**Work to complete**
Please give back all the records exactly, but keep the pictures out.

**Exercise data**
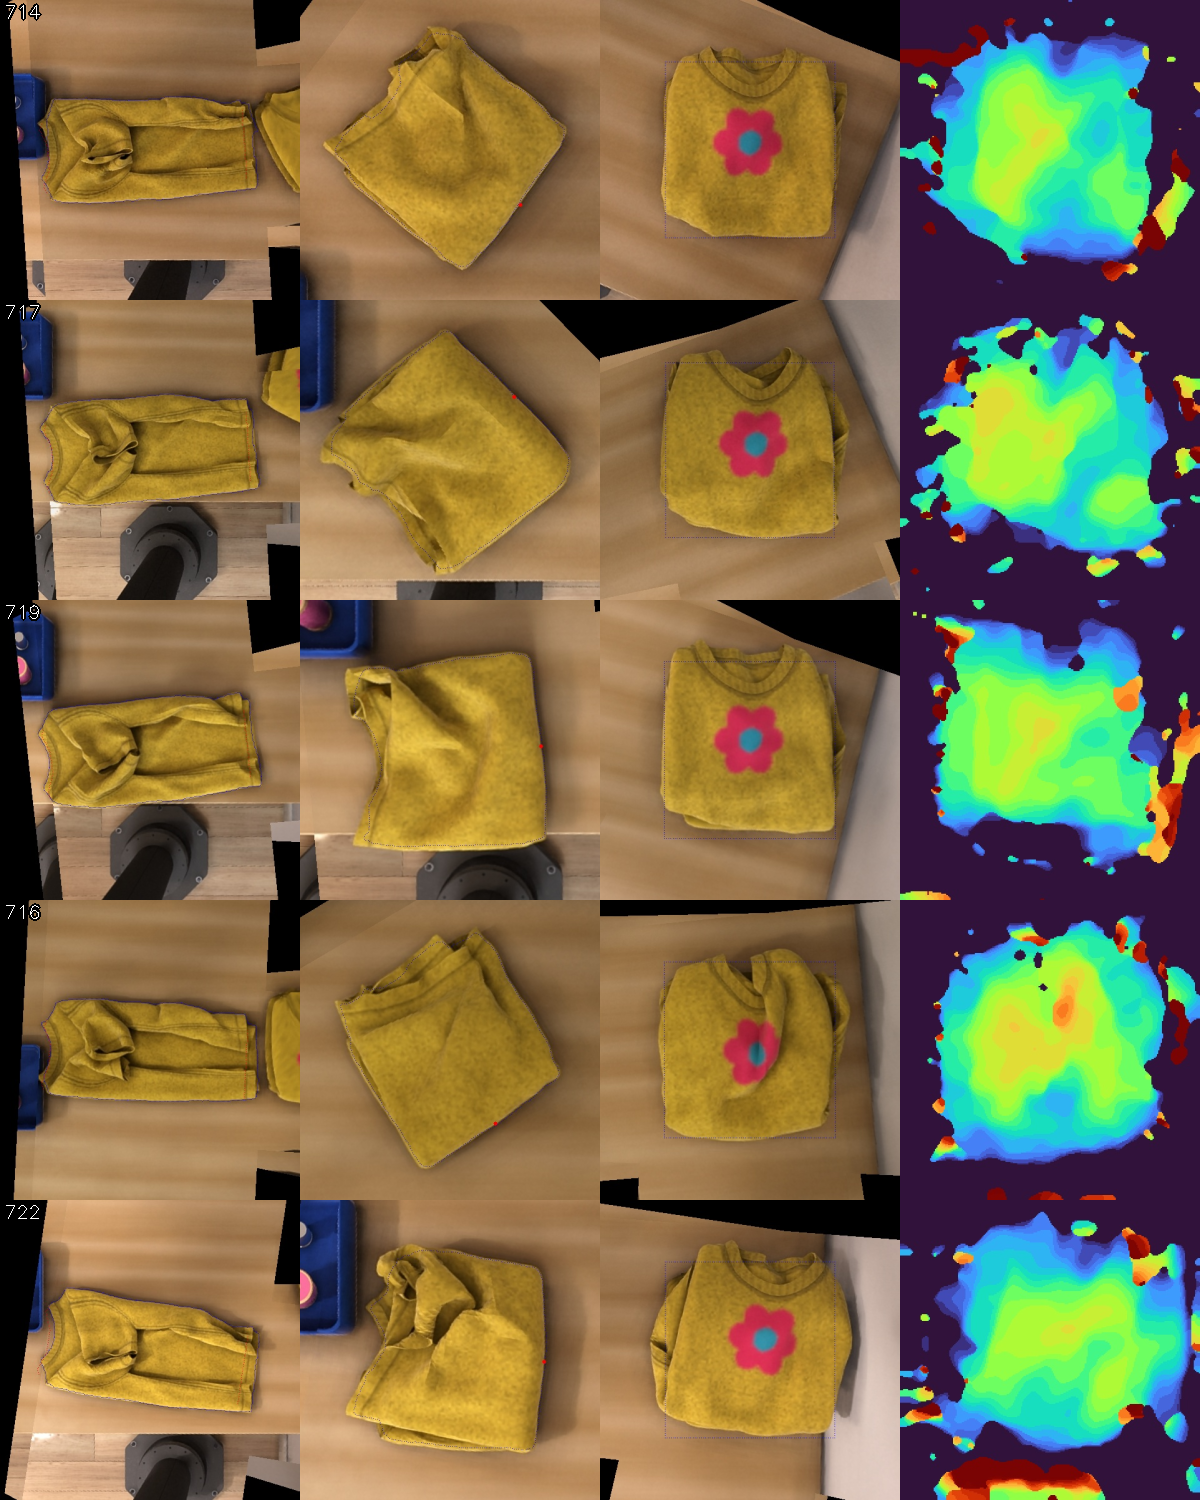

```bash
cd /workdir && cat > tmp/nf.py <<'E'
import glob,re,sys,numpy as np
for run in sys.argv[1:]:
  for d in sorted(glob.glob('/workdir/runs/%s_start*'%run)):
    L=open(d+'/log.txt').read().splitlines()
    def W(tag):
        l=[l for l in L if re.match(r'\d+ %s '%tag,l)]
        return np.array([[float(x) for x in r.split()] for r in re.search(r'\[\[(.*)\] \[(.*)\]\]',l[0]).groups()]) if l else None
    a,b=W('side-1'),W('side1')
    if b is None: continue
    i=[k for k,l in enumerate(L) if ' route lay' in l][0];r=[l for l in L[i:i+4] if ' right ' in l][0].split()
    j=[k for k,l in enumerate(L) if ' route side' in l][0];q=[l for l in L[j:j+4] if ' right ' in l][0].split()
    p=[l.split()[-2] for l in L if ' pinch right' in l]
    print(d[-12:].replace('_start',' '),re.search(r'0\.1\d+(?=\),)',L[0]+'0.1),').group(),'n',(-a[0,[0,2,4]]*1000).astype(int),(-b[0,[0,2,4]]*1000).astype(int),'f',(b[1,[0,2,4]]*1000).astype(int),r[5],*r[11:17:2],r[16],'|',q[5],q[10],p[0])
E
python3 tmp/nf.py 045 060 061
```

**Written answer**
```bash
cd /workdir && cat > tmp/nf.py <<'E'
import glob,re,sys,numpy as np
for run in sys.argv[1:]:
  for d in sorted(glob.glob('/workdir/runs/%s_start*'%run)):
    L=open(d+'/log.txt').read().splitlines()
    def W(tag):
        l=[l for l in L if re.match(r'\d+ %s '%tag,l)]
        return np.array([[float(x) for x in r.split()] for r in re.search(r'\[\[(.*)\] \[(.*)\]\]',l[0]).groups()]) if l else None
    a,b=W('side-1'),W('side1')
    if b is None: continue
    i=[k for k,l in enumerate(L) if ' route lay' in l][0];r=[l for l in L[i:i+4] if ' right ' in l][0].split()
    j=[k for k,l in enumerate(L) if ' route side' in l][0];q=[l for l in L[j:j+4] if ' right ' in l][0].split()
    p=[l.split()[-2] for l in L if ' pinch right' in l]
    print(d[-12:].replace('_start',' '),re.search(r'0\.1\d+(?=\),)',L[0]+'0.1),').group(),'n',(-a[0,[0,2,4]]*1000).astype(int),(-b[0,[0,2,4]]*1000).astype(int),'f',(b[1,[0,2,4]]*1000).astype(int),r[5],*r[11:17:2],r[16],'|',q[5],q[10],p[0])
E
python3 tmp/nf.py 045 060 061
```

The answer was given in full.